И состояние Флинса сегодня было под стать этому запаху — странным, неправильным, выбивавшимся из привычного рисунка. Обычно омега, пусть молча и покорно, но всё же реагировал на происходящее — он морщился от боли, болезненно прикрывал глаза, иногда до крови прикусывал губу, и в самой этой сдавленной, задавленной гримасе, в этих невольных знаках телесного протеста сквозило хоть какое-то, пусть и негативное, но всё же присутствие. А сегодня омега будто вообще не был с ним ни мыслью, ни духом. Он лежал, распахнув глаза в потолок или куда-то за него или сквозь. В этом пустом, отключённом взгляде не читалось ни негодования, ни боли. Игнорируя всё вокруг и его самого, Флинс словно ушёл в такие глубины, откуда уже не возвращаются.
Эта мысль, подлая и ядовитая, заскреблась в мозгу альфы, разрастаясь до тошнотворной догадки: неужели его муж совсем сошёл с катушек и обзавёлся ещё кем-то, третьим и настолько значимым, что присутствие законного супруга перестало его трогать вовсе? Рери ещё мог смириться, скрежеща зубами, с одним любовником — тот, по крайней мере, был постоянным, предсказуемым в своей наглости и не отсвечивал особо в обществе, не создавая угрозы репутации.

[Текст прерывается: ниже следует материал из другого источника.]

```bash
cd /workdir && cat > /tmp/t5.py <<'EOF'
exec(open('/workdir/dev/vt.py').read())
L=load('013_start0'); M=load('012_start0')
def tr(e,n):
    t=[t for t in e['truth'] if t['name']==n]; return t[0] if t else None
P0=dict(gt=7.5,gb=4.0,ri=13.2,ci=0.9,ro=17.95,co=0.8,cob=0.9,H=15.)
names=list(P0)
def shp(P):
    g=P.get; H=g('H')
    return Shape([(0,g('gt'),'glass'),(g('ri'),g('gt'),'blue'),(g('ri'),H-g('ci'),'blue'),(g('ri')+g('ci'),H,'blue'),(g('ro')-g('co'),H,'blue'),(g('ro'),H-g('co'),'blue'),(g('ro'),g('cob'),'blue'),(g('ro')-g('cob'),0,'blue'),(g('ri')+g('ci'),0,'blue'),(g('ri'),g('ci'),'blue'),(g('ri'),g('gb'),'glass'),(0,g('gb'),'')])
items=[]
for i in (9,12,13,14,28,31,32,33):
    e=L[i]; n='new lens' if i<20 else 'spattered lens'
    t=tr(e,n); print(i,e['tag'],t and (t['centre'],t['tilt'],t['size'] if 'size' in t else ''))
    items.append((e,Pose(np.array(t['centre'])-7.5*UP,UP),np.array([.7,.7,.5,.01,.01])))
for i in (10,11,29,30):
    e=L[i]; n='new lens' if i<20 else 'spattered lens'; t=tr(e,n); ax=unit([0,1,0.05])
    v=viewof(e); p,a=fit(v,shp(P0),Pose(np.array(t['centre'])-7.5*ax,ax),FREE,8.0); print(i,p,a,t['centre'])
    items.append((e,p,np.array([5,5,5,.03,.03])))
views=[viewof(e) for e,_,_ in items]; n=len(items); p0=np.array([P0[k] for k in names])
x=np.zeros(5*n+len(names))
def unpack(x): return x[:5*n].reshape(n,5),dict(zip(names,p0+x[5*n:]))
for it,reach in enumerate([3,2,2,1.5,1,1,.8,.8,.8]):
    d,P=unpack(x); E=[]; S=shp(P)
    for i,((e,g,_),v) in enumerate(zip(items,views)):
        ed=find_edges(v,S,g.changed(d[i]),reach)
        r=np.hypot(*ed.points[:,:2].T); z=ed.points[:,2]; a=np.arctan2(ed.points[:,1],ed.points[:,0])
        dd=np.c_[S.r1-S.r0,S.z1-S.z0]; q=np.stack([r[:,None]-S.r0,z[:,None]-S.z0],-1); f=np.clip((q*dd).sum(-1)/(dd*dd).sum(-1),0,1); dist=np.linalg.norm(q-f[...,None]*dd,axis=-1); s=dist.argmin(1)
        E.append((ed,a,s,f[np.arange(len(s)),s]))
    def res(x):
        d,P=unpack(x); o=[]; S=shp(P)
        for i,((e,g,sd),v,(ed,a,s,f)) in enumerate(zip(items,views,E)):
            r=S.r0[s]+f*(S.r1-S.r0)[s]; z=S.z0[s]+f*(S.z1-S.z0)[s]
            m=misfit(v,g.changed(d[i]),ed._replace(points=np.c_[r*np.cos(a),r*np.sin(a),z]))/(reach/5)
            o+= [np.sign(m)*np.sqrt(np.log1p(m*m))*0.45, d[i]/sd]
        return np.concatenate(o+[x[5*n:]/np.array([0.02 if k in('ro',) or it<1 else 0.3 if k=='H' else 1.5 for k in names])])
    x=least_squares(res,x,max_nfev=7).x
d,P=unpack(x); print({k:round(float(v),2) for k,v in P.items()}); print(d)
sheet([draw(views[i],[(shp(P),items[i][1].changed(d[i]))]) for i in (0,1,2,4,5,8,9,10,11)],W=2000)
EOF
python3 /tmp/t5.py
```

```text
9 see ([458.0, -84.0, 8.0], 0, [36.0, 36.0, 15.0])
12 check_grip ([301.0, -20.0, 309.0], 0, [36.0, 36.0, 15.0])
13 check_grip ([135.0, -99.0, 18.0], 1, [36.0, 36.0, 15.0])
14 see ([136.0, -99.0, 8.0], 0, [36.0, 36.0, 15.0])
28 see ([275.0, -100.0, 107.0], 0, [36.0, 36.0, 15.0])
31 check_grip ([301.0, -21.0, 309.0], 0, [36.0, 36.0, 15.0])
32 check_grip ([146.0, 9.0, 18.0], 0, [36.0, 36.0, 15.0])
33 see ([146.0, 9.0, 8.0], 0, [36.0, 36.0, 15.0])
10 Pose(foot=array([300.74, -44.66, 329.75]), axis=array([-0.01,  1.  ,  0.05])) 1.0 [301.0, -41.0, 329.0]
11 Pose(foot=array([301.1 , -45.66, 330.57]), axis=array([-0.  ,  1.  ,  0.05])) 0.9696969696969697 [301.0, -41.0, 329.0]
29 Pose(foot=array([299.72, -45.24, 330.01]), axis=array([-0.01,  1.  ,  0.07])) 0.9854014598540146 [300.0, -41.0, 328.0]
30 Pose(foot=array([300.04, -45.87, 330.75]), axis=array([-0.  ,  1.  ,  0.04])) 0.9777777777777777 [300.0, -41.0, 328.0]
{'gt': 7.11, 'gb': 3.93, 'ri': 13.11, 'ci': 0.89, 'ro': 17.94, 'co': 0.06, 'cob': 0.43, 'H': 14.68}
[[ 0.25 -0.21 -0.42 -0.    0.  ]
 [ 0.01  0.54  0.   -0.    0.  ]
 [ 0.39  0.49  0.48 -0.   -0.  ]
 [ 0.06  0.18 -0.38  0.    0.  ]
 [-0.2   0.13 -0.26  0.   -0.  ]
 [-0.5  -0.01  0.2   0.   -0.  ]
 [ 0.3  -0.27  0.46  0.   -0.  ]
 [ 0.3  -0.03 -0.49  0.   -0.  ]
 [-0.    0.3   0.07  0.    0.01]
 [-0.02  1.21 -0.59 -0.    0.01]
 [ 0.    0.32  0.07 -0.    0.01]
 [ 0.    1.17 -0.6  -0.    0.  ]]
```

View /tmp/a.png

Но продолжать этот карнавал, позволять омеге плодить связи одну за другой, словно он и не был замужей особой вовсе, — это было уже слишком и било уже не только по самолюбию, но и по самой фамилии, которую альфа, при всей своей ненависти к условностям, охранял с яростью цепного пса.
Так и не сомкнув глаз до того часа, когда серое предрассветное марево начало сочиться сквозь неплотно зашторенные окна, он потянулся к телефону и быстрыми, резкими движениями набрал номер своего личного секретаря. Когда на том конце ответили, Рери сразу отдал распоряжение.
— Мне нужна вся информация о перемещениях моего супруга за последние время. Телефонные звонки, транзакции по счетам, записи с камер — всё, что сможете собрать, и как можно быстрее.
Секретарь, услышав этот холодный, деловой тон, лишь коротко подтвердил получение приказа, не задав ни одного вопроса. Альфа, отключившись, откинулся в кресле, прикрыв воспалённые глаза и ощущая, как где-то внутри него самого, помимо воли, натягивается терпение, которое рано или поздно должно было лопнуть — и тогда осколки полетят во все стороны, не щадя никого.